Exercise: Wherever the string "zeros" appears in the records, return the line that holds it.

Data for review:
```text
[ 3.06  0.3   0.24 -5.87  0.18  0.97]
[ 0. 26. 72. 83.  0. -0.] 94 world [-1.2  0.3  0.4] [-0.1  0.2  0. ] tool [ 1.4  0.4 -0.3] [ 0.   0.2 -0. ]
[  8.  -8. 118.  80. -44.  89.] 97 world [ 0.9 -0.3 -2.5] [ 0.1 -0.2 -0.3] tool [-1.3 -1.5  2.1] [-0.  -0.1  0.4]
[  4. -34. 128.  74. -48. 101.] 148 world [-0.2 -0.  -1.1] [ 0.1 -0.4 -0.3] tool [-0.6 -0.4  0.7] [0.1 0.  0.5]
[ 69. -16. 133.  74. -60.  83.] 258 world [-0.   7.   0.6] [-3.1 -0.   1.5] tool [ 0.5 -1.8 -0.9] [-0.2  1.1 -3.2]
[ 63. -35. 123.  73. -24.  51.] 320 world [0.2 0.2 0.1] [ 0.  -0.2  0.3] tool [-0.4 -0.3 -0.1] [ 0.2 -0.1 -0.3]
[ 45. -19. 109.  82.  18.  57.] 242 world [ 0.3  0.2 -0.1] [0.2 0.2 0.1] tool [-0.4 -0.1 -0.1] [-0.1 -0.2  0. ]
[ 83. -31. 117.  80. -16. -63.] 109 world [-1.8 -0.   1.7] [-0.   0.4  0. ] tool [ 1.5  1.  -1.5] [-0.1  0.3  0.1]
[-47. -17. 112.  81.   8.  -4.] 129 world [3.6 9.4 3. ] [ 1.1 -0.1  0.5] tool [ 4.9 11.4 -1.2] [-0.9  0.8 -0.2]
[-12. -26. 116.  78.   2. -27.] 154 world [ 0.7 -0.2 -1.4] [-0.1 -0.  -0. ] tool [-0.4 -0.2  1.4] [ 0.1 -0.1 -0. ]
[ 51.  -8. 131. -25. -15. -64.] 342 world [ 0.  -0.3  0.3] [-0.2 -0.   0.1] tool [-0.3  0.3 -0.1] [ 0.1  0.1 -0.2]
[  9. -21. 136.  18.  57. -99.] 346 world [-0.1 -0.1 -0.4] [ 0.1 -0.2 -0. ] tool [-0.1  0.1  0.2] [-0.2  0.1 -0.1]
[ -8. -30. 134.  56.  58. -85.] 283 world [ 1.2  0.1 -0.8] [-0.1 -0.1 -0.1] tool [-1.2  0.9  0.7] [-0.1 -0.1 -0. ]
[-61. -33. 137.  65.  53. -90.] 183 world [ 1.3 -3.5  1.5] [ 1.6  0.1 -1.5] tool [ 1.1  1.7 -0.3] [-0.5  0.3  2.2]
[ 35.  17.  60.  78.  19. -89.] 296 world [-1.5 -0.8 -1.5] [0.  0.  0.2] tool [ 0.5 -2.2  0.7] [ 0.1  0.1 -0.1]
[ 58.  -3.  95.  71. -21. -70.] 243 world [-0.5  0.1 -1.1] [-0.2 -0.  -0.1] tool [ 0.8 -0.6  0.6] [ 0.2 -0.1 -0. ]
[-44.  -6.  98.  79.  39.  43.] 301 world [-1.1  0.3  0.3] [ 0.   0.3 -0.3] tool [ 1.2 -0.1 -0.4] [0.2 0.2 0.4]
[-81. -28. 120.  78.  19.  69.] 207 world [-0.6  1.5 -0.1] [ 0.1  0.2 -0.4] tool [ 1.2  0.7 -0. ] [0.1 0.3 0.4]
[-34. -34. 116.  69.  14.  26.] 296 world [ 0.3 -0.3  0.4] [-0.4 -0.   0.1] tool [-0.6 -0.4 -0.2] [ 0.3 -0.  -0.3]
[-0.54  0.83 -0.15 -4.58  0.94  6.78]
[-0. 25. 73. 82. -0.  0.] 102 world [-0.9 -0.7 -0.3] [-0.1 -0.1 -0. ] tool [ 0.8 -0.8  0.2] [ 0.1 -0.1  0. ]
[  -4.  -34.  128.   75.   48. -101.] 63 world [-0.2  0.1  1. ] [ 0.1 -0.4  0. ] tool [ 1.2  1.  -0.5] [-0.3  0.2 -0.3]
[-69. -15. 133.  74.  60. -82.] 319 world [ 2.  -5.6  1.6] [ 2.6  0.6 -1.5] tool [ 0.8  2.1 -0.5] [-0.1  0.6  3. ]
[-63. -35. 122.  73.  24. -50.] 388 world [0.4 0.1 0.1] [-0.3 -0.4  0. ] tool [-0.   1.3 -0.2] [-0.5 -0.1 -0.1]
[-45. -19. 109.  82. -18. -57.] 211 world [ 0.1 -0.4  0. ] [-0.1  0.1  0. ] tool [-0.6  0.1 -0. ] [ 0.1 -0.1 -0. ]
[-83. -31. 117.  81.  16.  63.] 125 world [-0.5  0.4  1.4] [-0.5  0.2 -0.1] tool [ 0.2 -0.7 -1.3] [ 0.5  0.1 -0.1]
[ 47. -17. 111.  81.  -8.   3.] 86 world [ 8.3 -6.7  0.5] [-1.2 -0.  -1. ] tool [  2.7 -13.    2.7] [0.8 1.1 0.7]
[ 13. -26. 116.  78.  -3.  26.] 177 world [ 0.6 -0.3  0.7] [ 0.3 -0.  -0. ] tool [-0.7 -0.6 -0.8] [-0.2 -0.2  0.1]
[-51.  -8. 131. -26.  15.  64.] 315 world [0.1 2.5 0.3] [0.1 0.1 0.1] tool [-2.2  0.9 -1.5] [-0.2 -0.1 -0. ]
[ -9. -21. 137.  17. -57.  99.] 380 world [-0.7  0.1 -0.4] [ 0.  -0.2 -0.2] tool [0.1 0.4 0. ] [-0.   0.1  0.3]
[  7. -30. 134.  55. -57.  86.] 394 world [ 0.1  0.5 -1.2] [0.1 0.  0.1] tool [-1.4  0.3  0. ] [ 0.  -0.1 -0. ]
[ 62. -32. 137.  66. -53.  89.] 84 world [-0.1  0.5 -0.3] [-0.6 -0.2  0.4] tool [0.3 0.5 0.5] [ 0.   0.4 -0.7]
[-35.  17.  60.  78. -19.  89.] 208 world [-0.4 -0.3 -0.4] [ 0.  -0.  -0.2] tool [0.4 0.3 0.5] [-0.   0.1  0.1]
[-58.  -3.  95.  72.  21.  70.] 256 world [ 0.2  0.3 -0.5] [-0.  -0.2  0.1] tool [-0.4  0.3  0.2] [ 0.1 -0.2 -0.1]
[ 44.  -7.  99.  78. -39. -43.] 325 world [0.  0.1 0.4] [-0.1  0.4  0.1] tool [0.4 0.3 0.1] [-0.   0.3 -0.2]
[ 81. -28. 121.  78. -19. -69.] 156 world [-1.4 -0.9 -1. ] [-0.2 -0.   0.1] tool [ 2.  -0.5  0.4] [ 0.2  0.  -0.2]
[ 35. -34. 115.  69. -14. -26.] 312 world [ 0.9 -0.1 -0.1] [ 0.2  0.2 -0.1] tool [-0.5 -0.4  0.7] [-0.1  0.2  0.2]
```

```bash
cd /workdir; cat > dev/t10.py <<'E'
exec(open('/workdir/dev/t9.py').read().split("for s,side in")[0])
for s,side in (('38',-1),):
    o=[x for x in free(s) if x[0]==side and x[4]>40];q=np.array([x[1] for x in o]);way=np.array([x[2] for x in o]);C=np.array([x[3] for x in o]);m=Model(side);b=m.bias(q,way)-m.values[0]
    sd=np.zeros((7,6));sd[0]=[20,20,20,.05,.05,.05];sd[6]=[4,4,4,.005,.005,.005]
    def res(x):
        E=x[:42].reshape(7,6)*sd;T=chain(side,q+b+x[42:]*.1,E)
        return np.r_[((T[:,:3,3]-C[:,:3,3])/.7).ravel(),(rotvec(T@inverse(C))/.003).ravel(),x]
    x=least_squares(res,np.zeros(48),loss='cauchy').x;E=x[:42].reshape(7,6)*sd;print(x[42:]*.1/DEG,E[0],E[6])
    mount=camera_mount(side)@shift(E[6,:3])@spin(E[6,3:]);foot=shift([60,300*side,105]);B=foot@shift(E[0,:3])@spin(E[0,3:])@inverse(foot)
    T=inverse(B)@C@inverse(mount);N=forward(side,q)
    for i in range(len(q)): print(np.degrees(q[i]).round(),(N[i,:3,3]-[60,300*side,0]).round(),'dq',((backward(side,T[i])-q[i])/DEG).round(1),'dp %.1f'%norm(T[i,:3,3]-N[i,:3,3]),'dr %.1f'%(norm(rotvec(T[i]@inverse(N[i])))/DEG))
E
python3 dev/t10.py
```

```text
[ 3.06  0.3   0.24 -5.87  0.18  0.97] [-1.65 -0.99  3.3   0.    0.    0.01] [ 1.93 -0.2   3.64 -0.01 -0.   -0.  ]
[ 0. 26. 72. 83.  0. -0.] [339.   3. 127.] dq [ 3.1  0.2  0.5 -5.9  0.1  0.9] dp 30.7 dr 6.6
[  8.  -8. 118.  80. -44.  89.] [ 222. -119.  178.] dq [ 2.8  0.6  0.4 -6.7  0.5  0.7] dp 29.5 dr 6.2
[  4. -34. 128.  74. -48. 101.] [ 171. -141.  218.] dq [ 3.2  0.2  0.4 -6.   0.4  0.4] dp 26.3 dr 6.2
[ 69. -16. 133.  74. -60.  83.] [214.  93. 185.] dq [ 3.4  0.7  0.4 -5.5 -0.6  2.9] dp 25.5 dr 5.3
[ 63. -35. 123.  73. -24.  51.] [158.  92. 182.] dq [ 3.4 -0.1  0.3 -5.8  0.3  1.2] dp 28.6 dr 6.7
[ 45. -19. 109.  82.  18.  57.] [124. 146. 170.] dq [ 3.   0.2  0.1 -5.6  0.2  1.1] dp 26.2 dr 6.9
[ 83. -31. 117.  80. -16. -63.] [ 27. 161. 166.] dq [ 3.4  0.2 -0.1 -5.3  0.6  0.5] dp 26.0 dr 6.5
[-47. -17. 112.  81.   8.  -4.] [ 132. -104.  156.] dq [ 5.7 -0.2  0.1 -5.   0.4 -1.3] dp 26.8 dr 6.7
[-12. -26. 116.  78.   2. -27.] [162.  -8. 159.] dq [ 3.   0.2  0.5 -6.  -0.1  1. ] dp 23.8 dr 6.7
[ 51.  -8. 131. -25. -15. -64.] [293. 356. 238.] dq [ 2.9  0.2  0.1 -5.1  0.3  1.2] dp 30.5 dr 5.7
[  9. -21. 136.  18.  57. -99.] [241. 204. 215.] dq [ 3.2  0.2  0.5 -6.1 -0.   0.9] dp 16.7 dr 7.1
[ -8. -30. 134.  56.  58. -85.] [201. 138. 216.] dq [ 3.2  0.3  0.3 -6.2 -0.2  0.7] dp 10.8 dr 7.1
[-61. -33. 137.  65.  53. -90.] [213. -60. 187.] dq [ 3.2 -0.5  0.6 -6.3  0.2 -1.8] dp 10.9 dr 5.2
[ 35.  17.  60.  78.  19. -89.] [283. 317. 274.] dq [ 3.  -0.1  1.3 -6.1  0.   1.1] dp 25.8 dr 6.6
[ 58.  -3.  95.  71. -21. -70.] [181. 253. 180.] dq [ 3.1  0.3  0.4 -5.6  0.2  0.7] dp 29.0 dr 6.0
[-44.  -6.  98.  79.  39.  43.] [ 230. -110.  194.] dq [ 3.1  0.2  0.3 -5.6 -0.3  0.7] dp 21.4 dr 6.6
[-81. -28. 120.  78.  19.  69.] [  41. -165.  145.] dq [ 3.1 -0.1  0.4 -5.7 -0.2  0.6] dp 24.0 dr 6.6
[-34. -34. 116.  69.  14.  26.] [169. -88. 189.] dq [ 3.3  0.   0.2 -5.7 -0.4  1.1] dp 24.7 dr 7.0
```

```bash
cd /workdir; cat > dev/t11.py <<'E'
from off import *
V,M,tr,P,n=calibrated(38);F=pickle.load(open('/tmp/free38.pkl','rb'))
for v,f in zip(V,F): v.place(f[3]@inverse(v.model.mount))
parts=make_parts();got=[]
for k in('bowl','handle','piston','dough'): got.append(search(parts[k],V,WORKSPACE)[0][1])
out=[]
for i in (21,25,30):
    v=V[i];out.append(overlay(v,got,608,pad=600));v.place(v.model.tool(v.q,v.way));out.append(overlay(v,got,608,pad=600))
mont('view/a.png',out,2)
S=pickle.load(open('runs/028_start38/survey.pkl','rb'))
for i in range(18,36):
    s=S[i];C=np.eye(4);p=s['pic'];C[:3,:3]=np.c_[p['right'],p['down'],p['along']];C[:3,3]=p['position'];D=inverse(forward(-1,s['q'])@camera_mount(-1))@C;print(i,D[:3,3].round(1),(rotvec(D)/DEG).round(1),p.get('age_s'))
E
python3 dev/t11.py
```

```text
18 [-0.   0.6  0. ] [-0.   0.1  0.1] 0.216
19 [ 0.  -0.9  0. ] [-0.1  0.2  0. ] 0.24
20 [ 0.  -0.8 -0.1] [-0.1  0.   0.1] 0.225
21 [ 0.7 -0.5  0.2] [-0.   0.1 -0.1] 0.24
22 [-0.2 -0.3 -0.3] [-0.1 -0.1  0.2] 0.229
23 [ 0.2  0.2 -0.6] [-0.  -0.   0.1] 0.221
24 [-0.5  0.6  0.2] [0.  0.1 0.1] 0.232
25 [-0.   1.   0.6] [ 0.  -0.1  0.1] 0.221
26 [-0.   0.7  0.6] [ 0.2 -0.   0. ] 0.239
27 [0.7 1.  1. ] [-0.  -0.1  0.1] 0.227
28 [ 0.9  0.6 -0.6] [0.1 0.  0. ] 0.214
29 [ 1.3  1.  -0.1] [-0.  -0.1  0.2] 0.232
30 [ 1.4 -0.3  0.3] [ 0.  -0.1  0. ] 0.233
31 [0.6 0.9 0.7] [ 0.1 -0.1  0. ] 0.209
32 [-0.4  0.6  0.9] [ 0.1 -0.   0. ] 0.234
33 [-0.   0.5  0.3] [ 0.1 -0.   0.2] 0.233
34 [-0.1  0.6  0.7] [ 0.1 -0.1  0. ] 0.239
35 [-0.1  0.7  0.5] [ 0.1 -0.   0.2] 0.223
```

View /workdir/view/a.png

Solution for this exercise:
    sd=np.zeros((7,6));sd[0]=[20,20,20,.05,.05,.05];sd[6]=[4,4,4,.005,.005,.005]
    x=least_squares(res,np.zeros(48),loss='cauchy').x;E=x[:42].reshape(7,6)*sd;print(x[42:]*.1/DEG,E[0],E[6])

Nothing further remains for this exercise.